Consider a relation $R = \{(x,y) \in (\mathbb{N}\times\mathbb{N}): 2y\leq x \leq 3y\}$
Is this relation antisymmetric? I can't even find any $(x,y)$ such that $(x,y)\in R \land (y,x)\in R$ , (note -$0\notin \mathbb{N}$)
or the relation
$R = \{(x,y) \in (\mathbb{N}\times\mathbb{N}): 2x \mid y\}$
In this case also there isn't any $(x,y)$ such that $(x,y)\in R \land (y,x)\in R$
does that make the relation antisymmetric?
On
Yes, these relations are antisymmetric. To show a relation is antisymmetric, you need to show that if $(x,y) \in R$ and $(y,x) \in R$, then $x=y$. This is a statement of the form "if $P$, then $Q$." As you noted, $P$ is always false - there is no pair $(x,y)$ such that $(x,y) \in R$ and $(y,x) \in R$. This makes the implication "if $P$, then $Q$" vacuously true.

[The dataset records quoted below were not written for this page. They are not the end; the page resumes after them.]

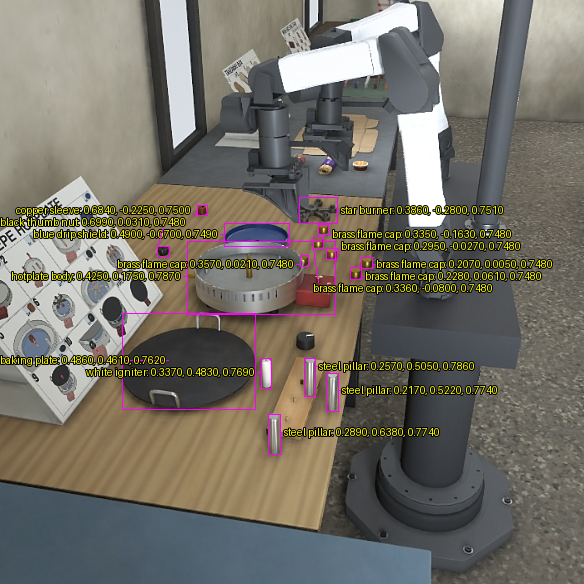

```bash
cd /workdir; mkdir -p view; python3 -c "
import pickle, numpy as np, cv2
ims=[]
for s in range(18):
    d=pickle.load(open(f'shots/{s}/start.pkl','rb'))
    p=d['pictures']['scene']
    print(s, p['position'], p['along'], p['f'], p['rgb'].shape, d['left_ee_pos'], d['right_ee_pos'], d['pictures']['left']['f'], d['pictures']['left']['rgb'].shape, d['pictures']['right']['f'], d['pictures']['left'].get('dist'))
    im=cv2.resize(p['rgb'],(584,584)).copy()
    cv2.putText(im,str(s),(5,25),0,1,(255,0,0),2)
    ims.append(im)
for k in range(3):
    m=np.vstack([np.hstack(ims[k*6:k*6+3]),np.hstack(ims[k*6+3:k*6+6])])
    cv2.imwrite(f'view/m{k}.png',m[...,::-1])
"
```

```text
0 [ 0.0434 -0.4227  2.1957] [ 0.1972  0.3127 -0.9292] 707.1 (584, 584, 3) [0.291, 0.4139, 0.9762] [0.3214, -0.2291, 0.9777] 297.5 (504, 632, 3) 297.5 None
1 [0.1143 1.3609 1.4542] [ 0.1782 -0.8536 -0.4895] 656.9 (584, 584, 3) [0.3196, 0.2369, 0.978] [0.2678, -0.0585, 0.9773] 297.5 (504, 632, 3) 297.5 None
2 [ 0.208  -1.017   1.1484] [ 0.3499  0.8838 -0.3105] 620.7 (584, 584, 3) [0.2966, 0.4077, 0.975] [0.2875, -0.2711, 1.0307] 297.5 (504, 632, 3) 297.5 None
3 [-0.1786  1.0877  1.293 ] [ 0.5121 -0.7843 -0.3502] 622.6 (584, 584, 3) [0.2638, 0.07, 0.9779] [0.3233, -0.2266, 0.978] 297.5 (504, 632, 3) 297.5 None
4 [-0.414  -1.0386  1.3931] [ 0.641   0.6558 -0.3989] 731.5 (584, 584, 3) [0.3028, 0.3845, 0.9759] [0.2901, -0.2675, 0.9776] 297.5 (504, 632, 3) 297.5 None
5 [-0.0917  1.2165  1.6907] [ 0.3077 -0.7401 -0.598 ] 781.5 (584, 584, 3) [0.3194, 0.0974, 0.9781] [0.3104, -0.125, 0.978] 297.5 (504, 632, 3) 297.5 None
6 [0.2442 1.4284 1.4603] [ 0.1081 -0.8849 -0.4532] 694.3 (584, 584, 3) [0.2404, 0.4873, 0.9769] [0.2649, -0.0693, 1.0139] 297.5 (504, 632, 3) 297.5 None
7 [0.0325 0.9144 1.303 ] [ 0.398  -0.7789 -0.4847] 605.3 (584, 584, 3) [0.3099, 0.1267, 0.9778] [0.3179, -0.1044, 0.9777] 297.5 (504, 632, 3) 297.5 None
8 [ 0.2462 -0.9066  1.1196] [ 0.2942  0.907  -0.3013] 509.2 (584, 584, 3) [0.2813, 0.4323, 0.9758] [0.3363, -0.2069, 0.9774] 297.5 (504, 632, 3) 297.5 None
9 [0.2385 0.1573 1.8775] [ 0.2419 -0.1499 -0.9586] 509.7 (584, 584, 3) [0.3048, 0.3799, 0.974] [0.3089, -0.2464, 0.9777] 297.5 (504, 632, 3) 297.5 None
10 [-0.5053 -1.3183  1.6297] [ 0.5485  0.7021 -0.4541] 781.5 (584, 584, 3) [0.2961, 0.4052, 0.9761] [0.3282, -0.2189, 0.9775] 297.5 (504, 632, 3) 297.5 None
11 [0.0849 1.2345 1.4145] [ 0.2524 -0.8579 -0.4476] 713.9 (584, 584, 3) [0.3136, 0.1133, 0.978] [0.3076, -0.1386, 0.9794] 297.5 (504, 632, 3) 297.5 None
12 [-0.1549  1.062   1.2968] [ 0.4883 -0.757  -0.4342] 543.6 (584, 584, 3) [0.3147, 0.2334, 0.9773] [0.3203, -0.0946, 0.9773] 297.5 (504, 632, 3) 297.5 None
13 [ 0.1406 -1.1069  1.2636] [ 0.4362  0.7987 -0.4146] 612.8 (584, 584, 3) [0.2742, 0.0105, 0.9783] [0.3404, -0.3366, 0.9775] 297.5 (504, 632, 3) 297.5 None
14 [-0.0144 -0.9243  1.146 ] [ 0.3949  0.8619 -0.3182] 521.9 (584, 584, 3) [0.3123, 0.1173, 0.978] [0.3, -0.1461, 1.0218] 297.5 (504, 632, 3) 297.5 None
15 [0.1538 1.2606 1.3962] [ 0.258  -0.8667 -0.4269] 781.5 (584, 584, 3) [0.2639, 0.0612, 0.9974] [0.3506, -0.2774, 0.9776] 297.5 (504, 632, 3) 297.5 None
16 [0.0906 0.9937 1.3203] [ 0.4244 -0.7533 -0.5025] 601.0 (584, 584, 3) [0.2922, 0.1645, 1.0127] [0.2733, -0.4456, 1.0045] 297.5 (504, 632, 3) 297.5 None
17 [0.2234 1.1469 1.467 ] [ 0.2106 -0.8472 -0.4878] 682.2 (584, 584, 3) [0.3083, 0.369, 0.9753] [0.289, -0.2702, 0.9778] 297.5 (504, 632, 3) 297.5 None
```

Another way to think about it is that "if $(x,y) \in R$ and $(y,x) \in R$, then $x=y$" is the same as saying "there is no pair of distinct elements $x \neq y$ such that both $(x,y) \in R$ and $(y,x) \in R$." Certainly this is true, because for any pair $(x,y)$ you come up with such that $(x,y) \in R$, you know that $(y,x) \notin R$.
By definition a relation $R$ on a set $X$ is antisymmetric if $$(x,y),(y,x)\in R\ \Rightarrow\ x=y.$$ So both the relations you give are antisymmetric; I believe you are able prove the implication for both relations.
I'm not sure what you mean by your question title; what does it mean for a relation 'not to apply'? If there are no $x,y\in X$ such that $(x,y),(y,x)\in R$ then the implication above is (voidly) valid.